さらに、正解となる回答も、解説を読んでも納得できないことも少なくないです。 このため、相性が悪い人はなかなか受からない試験でもあります。

そして、CIAは試験範囲が広く浅いです。内部監査の問題からビジネス論、財務、ITと広範囲に及びます。
しかし、全範囲からまんべんなく問題が出題されるわけではなく、出題率が高い箇所、低い箇所と濃淡があるため、予備校でそういった情報を得ることで効率的な勉強が可能となります。

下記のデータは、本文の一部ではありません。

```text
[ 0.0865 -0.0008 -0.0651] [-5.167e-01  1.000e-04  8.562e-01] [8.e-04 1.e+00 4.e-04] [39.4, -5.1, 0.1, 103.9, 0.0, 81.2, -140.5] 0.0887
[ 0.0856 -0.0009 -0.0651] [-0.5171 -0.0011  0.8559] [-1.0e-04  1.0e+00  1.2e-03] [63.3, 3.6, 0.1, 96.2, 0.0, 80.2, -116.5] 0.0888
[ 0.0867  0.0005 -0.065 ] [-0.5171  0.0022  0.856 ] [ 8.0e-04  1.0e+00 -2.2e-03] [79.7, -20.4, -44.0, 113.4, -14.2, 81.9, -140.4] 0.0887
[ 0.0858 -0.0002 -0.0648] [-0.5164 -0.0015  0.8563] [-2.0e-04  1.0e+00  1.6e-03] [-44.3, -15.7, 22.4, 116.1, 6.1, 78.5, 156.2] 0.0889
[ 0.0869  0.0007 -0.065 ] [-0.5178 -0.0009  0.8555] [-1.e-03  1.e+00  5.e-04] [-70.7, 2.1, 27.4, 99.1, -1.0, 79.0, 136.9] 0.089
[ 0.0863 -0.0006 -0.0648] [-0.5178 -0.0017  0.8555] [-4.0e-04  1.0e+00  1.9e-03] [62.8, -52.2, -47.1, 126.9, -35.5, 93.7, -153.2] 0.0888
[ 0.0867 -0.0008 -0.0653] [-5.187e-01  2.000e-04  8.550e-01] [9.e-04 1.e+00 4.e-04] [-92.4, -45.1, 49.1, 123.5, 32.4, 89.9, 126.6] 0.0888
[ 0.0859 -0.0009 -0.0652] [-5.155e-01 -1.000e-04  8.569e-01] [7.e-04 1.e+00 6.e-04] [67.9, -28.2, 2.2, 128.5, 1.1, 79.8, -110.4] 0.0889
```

一方で、内部監査の事前知識が一定程度ある方は市販の参考書で大丈夫です。
CIAは特別難しい問題がでるわけではなく、問題自体の難易度はやさしいからです。

では、事前知識がない人は、独学では絶対に無理かというとそういうわけではないです。
私は、CIAと似た資格であるCISAというシステム監査の資格に関しては、前提となる知識が0の状態でしたが、独学で試験に合格しております。

皆川のお勧め予備校はAbitusです。

私がUSCPAでお世話なったAbitusの鈴木講師はCIAもご担当されているので、
Abitusは自信を持ってお勧めできます。

CIA/公認内部監査人資格 アビタス

TACは最近CIAと同分野のUSCPAに力を入れ始めております。
予備校を検討している方はAbitusとTACを比較されるのがお勧めです。

独学でのお勧めの勉強法


独学の場合の一般的なお勧め勉強法を紹介します。
なお、皆川の実際の勉強方法・記録は後段で説明します。

CIAの勉強に必要なものは、テキストと問題集です。
これは、下で説明する公式テキスト等の入手が必要です。

皆川のお勧め勉強法はとにかく問題集を回すです。
テキストは問題集を解いてわからない場合に参考にする程度でOKだと考えています。

予備校の講義が必要かどうかですが、個人的にはどっちでも良い派です。

なぜなら、問題自体の難易度が高くないのでテキストを読めば理解できるためです。
だからこそ、問題集から勉強を始めても問題ないのです。

ちなみに、CIAは癖の強い問題が多く問題集の解説だけだと、いまいち納得感のない問題もございます。
ですが、こういった問題については、講義を聞いても納得感を得られないことが多いのです。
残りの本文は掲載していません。